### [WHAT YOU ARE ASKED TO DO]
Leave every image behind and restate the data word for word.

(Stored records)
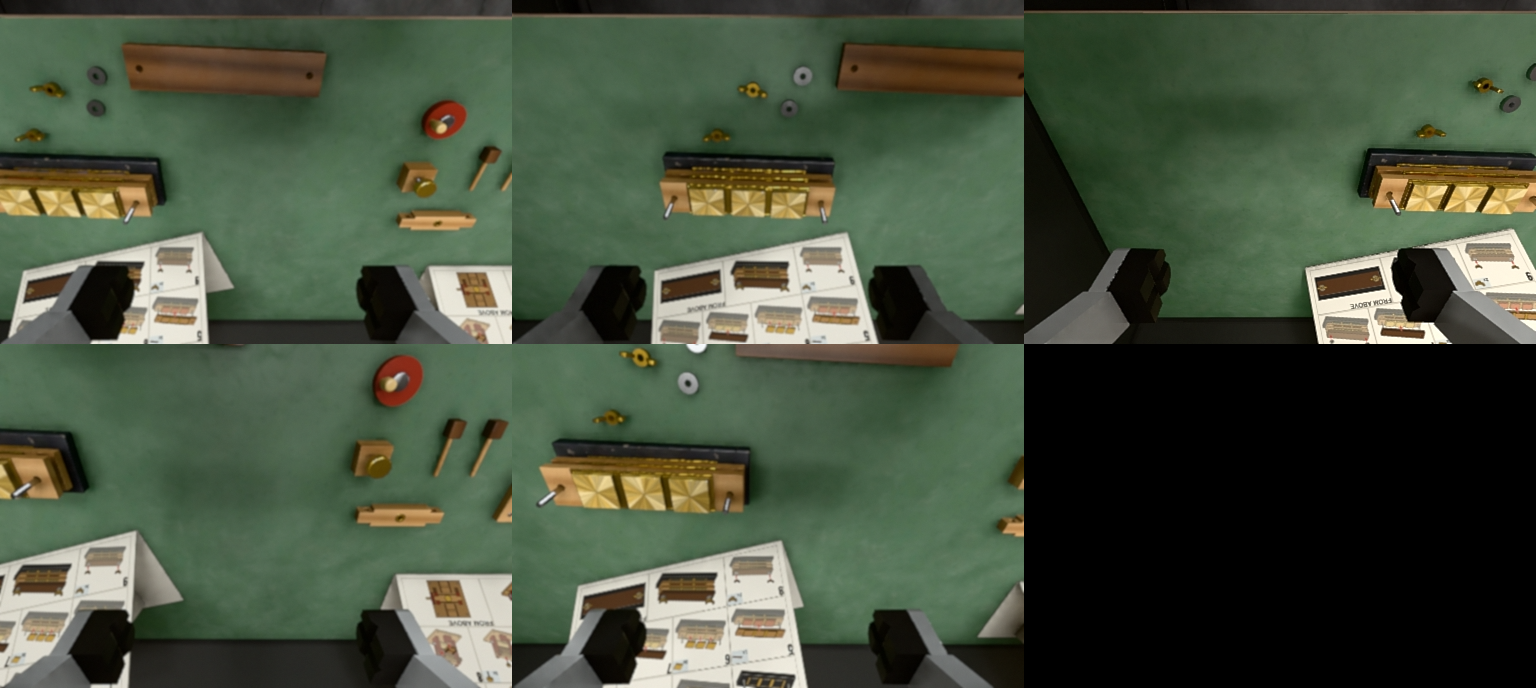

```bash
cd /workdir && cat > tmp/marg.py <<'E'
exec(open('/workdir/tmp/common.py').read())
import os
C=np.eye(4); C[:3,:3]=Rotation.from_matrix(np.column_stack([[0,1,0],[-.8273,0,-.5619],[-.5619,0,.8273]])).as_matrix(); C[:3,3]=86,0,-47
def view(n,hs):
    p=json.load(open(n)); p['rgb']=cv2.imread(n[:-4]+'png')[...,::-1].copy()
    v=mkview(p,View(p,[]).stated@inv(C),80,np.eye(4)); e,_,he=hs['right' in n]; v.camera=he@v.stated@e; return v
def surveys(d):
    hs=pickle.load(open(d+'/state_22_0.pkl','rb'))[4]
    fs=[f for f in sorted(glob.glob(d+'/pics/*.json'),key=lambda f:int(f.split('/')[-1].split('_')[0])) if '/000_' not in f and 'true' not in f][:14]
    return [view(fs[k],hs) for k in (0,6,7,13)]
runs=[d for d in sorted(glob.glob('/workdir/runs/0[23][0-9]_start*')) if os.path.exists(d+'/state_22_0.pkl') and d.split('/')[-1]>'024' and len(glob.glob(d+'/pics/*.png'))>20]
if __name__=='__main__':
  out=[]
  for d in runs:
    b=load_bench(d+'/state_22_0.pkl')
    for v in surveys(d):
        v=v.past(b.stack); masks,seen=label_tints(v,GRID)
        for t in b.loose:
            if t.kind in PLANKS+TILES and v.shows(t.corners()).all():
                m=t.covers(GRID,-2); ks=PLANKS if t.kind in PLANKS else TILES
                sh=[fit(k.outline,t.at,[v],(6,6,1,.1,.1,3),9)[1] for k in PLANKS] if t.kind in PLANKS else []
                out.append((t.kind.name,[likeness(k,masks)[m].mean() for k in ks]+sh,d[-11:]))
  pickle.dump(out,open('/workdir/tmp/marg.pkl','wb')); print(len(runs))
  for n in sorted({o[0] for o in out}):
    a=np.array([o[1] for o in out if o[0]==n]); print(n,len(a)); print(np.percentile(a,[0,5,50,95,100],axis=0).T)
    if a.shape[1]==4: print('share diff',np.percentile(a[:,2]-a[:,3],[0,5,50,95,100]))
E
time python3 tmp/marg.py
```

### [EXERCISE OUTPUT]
```bash
cd /workdir && cat > tmp/marg.py <<'E'
exec(open('/workdir/tmp/common.py').read())
import os
C=np.eye(4); C[:3,:3]=Rotation.from_matrix(np.column_stack([[0,1,0],[-.8273,0,-.5619],[-.5619,0,.8273]])).as_matrix(); C[:3,3]=86,0,-47
def view(n,hs):
    p=json.load(open(n)); p['rgb']=cv2.imread(n[:-4]+'png')[...,::-1].copy()
    v=mkview(p,View(p,[]).stated@inv(C),80,np.eye(4)); e,_,he=hs['right' in n]; v.camera=he@v.stated@e; return v
def surveys(d):
    hs=pickle.load(open(d+'/state_22_0.pkl','rb'))[4]
    fs=[f for f in sorted(glob.glob(d+'/pics/*.json'),key=lambda f:int(f.split('/')[-1].split('_')[0])) if '/000_' not in f and 'true' not in f][:14]
    return [view(fs[k],hs) for k in (0,6,7,13)]
runs=[d for d in sorted(glob.glob('/workdir/runs/0[23][0-9]_start*')) if os.path.exists(d+'/state_22_0.pkl') and d.split('/')[-1]>'024' and len(glob.glob(d+'/pics/*.png'))>20]
if __name__=='__main__':
  out=[]
  for d in runs:
    b=load_bench(d+'/state_22_0.pkl')
    for v in surveys(d):
        v=v.past(b.stack); masks,seen=label_tints(v,GRID)
        for t in b.loose:
            if t.kind in PLANKS+TILES and v.shows(t.corners()).all():
                m=t.covers(GRID,-2); ks=PLANKS if t.kind in PLANKS else TILES
                sh=[fit(k.outline,t.at,[v],(6,6,1,.1,.1,3),9)[1] for k in PLANKS] if t.kind in PLANKS else []
                out.append((t.kind.name,[likeness(k,masks)[m].mean() for k in ks]+sh,d[-11:]))
  pickle.dump(out,open('/workdir/tmp/marg.pkl','wb')); print(len(runs))
  for n in sorted({o[0] for o in out}):
    a=np.array([o[1] for o in out if o[0]==n]); print(n,len(a)); print(np.percentile(a,[0,5,50,95,100],axis=0).T)
    if a.shape[1]==4: print('share diff',np.percentile(a[:,2]-a[:,3],[0,5,50,95,100]))
E
time python3 tmp/marg.py
```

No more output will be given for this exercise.